Ладони в одно мгновение стали влажными, голову сдавило металлическим обручем.
— Где сейчас Олеся? — глухо спросил Валерий, глядя в светлые глаза, уставившиеся на него со старой фотографии.
Женщина, которая смотрит…
Теперь изумился поэт. И почти угадал истину.
— Уж не хочешь ли ты сказать, что приехал к ней? И поэтому без малого час морочишь мне голову своей дурацкой гнилой философией? А где ей быть, твоей Олесе? Пасет в Переделкино Полину и Боба. С тех пор, как уехала туда, вернувшись из Филадельфии. И этого, как его… — Глеб брезгливо поморщился, — этого вашего Карена. Ты прекрасно помнишь его не хуже меня.

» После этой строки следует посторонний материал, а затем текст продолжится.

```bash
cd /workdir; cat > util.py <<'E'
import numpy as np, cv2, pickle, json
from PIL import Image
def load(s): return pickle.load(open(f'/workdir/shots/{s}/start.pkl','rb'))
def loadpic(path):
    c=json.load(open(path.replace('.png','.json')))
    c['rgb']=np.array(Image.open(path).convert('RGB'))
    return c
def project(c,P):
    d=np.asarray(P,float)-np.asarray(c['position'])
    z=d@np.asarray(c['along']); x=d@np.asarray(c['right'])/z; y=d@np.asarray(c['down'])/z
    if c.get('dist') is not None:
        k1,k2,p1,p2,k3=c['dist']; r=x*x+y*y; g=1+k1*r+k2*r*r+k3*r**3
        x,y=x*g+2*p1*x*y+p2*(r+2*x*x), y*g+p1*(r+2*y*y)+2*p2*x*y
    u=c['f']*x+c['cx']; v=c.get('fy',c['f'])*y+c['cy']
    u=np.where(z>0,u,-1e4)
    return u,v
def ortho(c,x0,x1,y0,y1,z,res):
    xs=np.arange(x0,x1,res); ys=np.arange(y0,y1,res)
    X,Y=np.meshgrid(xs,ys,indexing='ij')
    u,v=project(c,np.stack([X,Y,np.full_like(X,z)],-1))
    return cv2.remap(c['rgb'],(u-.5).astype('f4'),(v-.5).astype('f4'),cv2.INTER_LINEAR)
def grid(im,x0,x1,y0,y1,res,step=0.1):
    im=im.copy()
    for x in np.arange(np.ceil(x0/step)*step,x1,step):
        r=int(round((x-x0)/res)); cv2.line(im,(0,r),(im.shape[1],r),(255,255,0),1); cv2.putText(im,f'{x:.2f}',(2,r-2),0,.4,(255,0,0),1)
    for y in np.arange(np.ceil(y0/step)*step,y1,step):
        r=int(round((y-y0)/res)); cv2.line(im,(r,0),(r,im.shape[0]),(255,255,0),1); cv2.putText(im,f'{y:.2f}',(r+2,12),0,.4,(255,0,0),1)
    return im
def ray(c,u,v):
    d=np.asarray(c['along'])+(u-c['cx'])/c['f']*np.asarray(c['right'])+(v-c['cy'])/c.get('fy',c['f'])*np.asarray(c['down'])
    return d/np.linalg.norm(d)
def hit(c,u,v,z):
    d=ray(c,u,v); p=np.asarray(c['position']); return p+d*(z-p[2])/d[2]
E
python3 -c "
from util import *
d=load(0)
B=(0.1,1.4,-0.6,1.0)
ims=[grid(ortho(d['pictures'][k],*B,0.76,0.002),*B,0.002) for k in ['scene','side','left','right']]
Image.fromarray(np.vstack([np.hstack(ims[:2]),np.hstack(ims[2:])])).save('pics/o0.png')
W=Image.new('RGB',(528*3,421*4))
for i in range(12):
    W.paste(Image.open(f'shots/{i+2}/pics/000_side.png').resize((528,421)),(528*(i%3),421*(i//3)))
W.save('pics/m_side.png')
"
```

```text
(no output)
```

Да, Валерий помнил. Такое забыть невозможно. Вот на фотокарточке и Полина с ее неизменной, слегка блуждающей улыбкой. Похожа на мать, но значительно крупнее, и черты лица нечеткие, словно смазанные.
— Мартышка Поля надумала учиться. Хотя, на мой взгляд, она прекрасно работала в косметическом салоне. Она, кстати, разошлась с Левоном. Боб учится в гимназии. Он шалопай, каких свет не видывал. Если честно, я не люблю его. А моя Арина, посмотри, — поэт повернул к гостю одну из фотографий, — превратилась в настоящую красавицу.
Малахов глянул на дочь Глеба от второго брака, и удивился, какой она стала взрослой, красивой женщиной. И Олеся, наверное, тоже изменилась…
— Зато моя старшая совсем не постарела, — снова четко вычислил его мысли Витковский. — Такая же сопливая худыха, но что-то в ней надломилось. По-моему, она сломалась в тот момент, когда ты неожиданно бросил школу и все свои дела на бестолковую курицу Эмму и улетел в Европу.
— Неправда! — закричал Валерий, поворачиваясь к Глебу. — Это произошло намного позже!
— А-а! Вот оно что! И когда же ты виделся с Олесей?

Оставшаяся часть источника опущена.